Though current clinical biomarkers are beneficial for CAP diagnosis, CRP, PCT, and eosinophil counts still have difficulty separating bacterial from viral infections or mild from severe cases. The etiological diagnosis of pediatric CAP and estimations of the outcome remain unsolved problems in most cases. Several cytokines can be induced by M. pneumoniae, giving it the potential to predict severity (17, 45). During viral infection, the host immune system is activated through various intercellular signaling cascades (46, 47). IL-6 and IFN-γ are the two major cytokines that inhibit the viral replication and virus-associated inflammation (17, 42, 48). Excessive expression of IL-10 suppresses the clearance of pathogens, which leads to secondary bacterial lung infection (49). In general, clinical biomarkers and cytokines expression can explain the severity of disease in AVP compared to MPP and tracheomalacia. For children with tracheomalacia, combined clinical tests with microbiota and cytokines suggest that lung ecology is shaped by chronic inflammation rather than acute respiratory infection (50, 51). Comparing MPP/AVP with tracheomalacia, the expression of cytokines has the potential to indicate lung microbiota disequilibrium.

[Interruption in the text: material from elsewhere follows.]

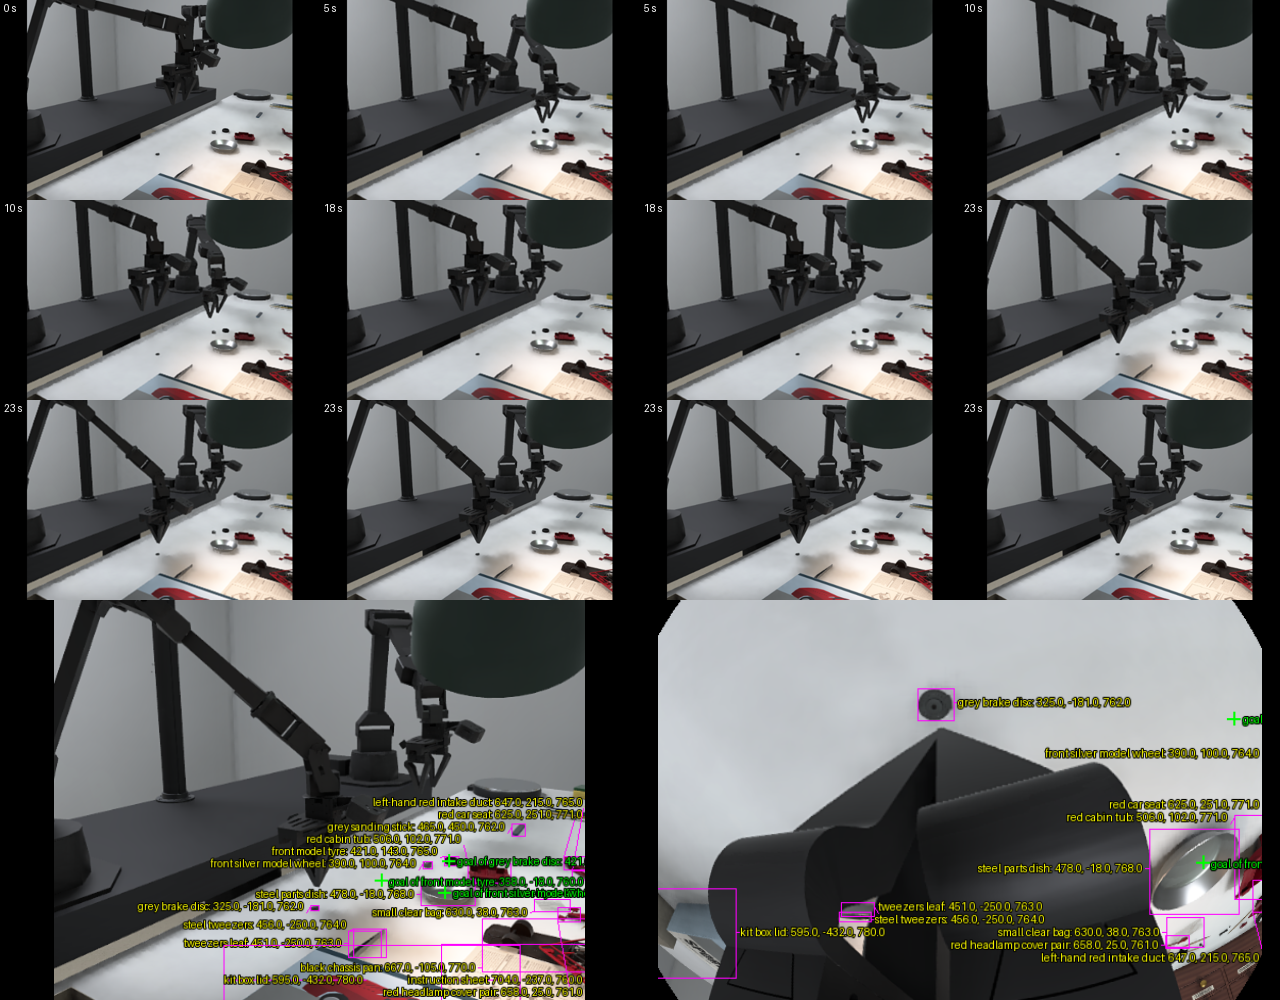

Given different genetic backgrounds and living environments (26, 37, 52), homeostasis between microbiota and the immune system in the lungs is individual-specific (37). Current pathogen tests are limited to typically known respiratory pathogens (53) and take a long time to culture, which might mislead or delay pneumonia diagnosis. Microbiota analysis could identify various kinds of bacteria in the meantime, including uncommon respiratory pathogens (54). In this study, several patients were identified with high proportions of A. baumannii, S. warneri, or A. defectiva, which are not detected in conventional respiratory pathogen tests. These highly drug-resistant and pathogenic bacteria (5557) lead to the overexpression of cytokines and are related to high disease severity (58, 59).

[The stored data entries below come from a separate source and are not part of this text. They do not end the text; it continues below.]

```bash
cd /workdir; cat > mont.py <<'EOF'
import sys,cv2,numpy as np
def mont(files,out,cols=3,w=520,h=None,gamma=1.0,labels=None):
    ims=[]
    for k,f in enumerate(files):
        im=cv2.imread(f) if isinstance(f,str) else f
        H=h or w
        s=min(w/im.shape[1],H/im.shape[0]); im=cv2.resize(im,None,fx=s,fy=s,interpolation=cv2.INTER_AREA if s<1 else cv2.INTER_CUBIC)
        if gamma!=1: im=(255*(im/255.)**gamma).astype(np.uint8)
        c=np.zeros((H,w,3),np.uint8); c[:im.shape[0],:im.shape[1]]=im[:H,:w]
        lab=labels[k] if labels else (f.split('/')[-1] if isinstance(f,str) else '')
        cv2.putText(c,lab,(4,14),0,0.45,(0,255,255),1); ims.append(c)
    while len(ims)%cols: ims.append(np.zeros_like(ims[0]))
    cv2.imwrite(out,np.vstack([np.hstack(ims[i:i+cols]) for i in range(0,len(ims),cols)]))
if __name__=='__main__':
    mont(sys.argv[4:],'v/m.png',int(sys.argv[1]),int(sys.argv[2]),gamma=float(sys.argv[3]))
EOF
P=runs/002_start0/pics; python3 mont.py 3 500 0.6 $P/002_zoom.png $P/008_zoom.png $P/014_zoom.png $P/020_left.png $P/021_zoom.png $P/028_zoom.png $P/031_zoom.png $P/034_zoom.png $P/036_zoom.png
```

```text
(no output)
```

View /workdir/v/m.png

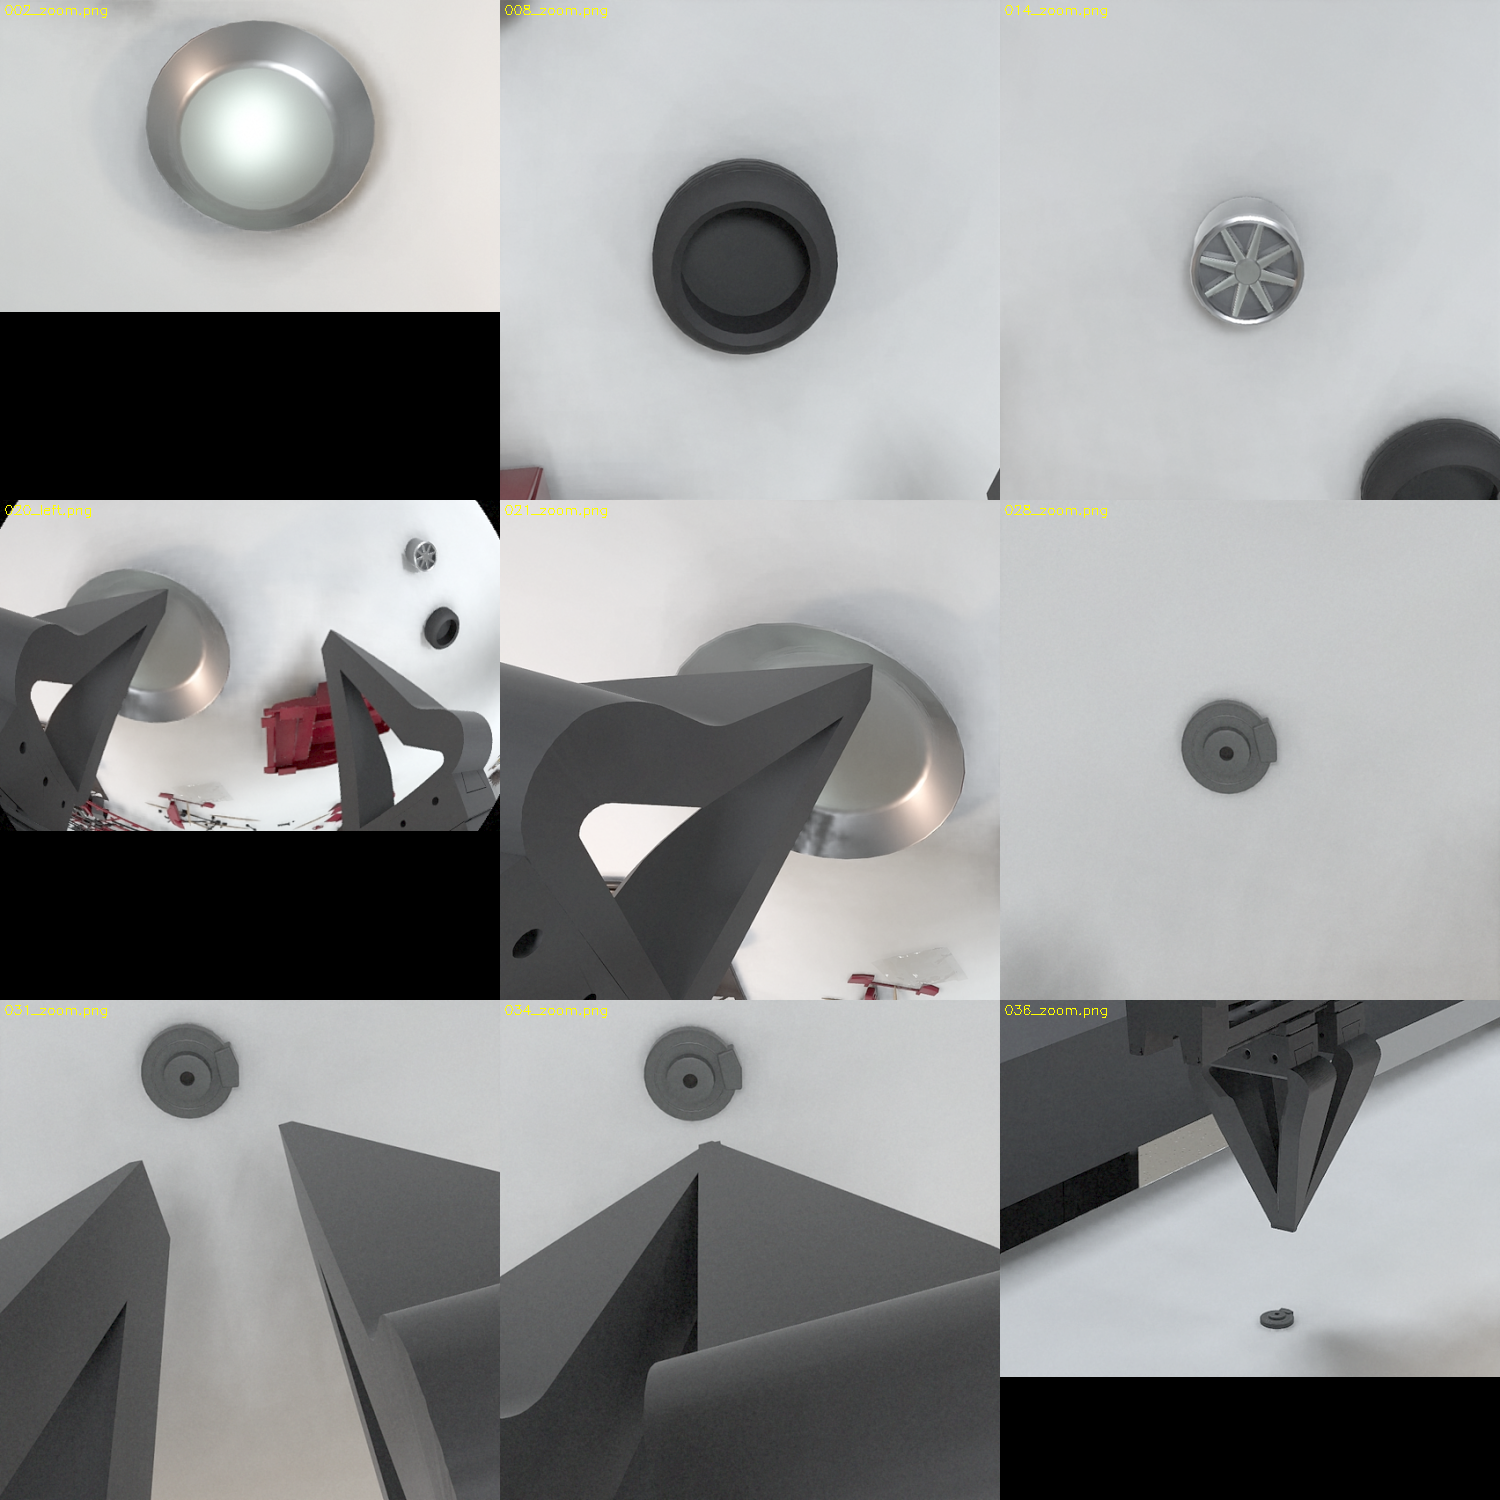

Many studies have sought more robust biomarkers for pneumonia diagnosis. Sonal reports that no single clinical symptom is strongly associated with pneumonia (29). Principi reported that three host protein assays combining CRP, TNF-related apoptosis-inducing ligand (TRAIL), and plasma IFN-γ protein-10 (IP-10) have advantages for pathogen diagnosis and severity assessment over former biomarkers (15). Due to the small sample size and various individual differences, we did not find a strong correlation between clinical information, microbiota, and cytokines in pneumonia.

Several other limitations should be taken into account. Given that no effective medicines exist for MPP/AVP, the patients were provided with empirical treatments, which could disturb the airway ecology slightly (60). Because fiberoptic bronchoscopy is an invasive operation, it is restricted to severe disease cases. Hence, the time points for sample collection were not simultaneous and within a short period after hospitalization. In addition to immune responses, host gene expression should be considered in understanding the pathogen-microbiota-host response axis.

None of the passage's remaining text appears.